Намеченная Гегелем последовательность развития элементов культуры: искусство — религия — философия кажется слишком условной, так как зачатки их имелись уже в дочеловеческих сообществах и дальнейшая эволюция была сплетена в единую систему взаимодействий с обратной связью. Абстрактные идеи с трудом переваривались древним человеком (как, впрочем, и современным), требуя образного воплощения. Уже наименование объекта содержало абстрагированное представление о нем. Присвоение имени нередко рассматривалось как покорение, приручение, между именем и его носителем усматривалась мистическая связь (и сейчас номенклатура относится скорее к области искусства, чем науки). Мы склонны рассматривать мифопоэтические образы древних как произведения искусства, но они, в отличие от позднейшего искусства, относились не к конкретному, а к общему, не к вещам, а к представлениям, идеям, соединяя понимание явления с отношением к нему. Словом, это были слитые воедино искусство — религия — философия.
Основным объектом эстетизации, противостоящей страху смерти, неизбежно должно было стать то, что дает жизнь, и казалось бы, наиболее естественный выбор должен был пасть на женское тело, что и происходило на определенных этапах развития искусства. Однако в эпоху родового строя женщина рассматривалась как не более чем «сосуд» — нечто вроде колбы или цветочного горшка, в который помещается семя, ее вклад в рождение новой жизни расценивался как пренебрежимо малый по сравнению с вкладом мужчины (шумеры, греки, евреи в этом отношении были вполне согласны друг с другом). Соответственно эстетизировалось преимущественно мужское тело. Таким образом, выбор объектов эстетизации не был случайным.

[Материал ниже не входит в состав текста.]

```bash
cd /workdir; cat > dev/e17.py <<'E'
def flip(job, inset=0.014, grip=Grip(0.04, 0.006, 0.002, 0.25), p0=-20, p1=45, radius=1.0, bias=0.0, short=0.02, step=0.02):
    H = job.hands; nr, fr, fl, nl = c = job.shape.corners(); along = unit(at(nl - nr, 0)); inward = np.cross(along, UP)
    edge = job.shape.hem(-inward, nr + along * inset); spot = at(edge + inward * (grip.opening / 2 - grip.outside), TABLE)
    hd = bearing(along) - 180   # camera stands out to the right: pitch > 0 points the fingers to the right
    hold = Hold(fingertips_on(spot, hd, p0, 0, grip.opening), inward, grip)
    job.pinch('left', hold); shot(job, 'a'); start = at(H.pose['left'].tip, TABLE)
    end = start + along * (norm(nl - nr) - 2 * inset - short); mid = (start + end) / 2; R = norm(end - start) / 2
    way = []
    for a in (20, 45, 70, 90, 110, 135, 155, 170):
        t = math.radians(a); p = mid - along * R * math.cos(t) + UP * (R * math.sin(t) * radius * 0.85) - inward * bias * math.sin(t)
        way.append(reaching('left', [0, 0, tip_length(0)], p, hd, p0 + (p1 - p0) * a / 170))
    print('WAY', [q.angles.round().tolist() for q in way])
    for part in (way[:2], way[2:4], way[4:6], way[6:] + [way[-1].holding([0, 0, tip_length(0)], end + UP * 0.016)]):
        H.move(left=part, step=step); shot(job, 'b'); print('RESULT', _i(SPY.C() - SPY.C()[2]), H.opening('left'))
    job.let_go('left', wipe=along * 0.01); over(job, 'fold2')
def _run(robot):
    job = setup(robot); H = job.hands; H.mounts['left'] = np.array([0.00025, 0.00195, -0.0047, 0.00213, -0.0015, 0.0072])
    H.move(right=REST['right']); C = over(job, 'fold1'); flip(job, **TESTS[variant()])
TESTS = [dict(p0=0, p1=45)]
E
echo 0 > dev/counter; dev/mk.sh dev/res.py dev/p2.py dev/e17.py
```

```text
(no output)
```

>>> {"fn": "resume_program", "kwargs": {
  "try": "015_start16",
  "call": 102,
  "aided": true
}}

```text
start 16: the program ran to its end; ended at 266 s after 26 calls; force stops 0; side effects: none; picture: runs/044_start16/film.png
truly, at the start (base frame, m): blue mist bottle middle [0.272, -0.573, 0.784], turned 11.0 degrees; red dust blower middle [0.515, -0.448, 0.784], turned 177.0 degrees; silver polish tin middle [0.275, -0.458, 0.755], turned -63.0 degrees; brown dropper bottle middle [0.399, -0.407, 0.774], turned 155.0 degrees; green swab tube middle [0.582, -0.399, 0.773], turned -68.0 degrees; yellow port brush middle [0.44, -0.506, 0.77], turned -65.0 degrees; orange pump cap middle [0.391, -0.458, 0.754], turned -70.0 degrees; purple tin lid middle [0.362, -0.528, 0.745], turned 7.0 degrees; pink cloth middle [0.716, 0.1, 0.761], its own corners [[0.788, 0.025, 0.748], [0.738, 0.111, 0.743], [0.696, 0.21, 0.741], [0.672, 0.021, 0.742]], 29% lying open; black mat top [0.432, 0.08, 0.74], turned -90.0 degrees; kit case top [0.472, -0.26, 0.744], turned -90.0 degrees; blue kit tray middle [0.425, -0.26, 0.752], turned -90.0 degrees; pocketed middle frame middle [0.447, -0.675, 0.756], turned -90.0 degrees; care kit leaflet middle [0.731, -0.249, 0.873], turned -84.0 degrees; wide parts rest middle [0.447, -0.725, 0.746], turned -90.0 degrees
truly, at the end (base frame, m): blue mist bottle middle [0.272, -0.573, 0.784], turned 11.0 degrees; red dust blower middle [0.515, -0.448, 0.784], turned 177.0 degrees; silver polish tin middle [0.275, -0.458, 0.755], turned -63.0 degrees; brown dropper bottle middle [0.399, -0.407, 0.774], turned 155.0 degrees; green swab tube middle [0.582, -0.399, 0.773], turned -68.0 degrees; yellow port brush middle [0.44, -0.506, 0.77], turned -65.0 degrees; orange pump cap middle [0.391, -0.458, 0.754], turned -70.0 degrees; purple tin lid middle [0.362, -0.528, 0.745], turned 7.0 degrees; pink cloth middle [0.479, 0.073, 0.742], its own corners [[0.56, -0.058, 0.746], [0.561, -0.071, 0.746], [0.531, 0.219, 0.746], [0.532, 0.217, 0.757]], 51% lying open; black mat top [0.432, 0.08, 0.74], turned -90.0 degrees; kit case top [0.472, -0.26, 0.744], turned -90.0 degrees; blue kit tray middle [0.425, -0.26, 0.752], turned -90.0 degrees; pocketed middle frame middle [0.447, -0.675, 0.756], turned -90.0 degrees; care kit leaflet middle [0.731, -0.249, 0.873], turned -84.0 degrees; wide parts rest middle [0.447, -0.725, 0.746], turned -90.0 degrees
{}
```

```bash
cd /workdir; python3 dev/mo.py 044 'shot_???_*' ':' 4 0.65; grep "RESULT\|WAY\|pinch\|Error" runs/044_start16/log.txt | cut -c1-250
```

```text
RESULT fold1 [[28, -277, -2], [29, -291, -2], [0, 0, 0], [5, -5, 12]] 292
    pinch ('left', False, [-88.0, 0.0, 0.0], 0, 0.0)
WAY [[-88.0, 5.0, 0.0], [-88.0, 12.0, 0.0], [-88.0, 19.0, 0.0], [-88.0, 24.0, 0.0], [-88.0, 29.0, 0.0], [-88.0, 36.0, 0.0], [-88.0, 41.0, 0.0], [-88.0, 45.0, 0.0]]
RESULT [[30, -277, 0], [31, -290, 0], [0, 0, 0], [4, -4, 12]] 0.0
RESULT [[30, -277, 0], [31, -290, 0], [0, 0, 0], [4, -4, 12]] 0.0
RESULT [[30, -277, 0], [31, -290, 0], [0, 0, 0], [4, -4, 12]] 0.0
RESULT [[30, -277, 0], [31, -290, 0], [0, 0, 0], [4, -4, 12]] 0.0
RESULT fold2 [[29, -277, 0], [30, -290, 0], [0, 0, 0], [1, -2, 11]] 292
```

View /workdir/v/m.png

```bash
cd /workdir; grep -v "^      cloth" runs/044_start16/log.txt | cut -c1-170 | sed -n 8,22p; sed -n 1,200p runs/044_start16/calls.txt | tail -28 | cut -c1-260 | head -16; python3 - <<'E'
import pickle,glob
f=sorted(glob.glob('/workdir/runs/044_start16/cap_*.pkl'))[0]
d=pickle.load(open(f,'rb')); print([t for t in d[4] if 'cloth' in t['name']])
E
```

Древние греки пытались дать теоретическое обоснование своих эстетических пристрастий, используя геометрию (человеческое тело с прижатыми руками — треугольник, с распростертыми руками и ногами — квадрат и т. п.) и пифагорейскую мистику чисел (три — в лице три равных части: лоб, нос, челюсти; шесть — в длине тела шесть ступней и т. д.). Они настолько преуспели в этом, что представление о пропорциях, симметрии как главных проявлениях красоты все еще с нами. В то же время пифагорейцы черпали в эстетике оправдание своих упражнений с числами, усматривая в упорядоченности мироздания, выраженной математически, проявление прекрасного и, стало быть, божественного. Таким образом было положено начало отождествлению прекрасного с истинным. Научные открытия вызывали переживания, мало отличающиеся от эстетических. Сократ в «Кратиле» Платона [1968, с. 459] говорит, что «прекрасное — это имя разума, так как именно он делает такие вещи, которые он с радостью так называет».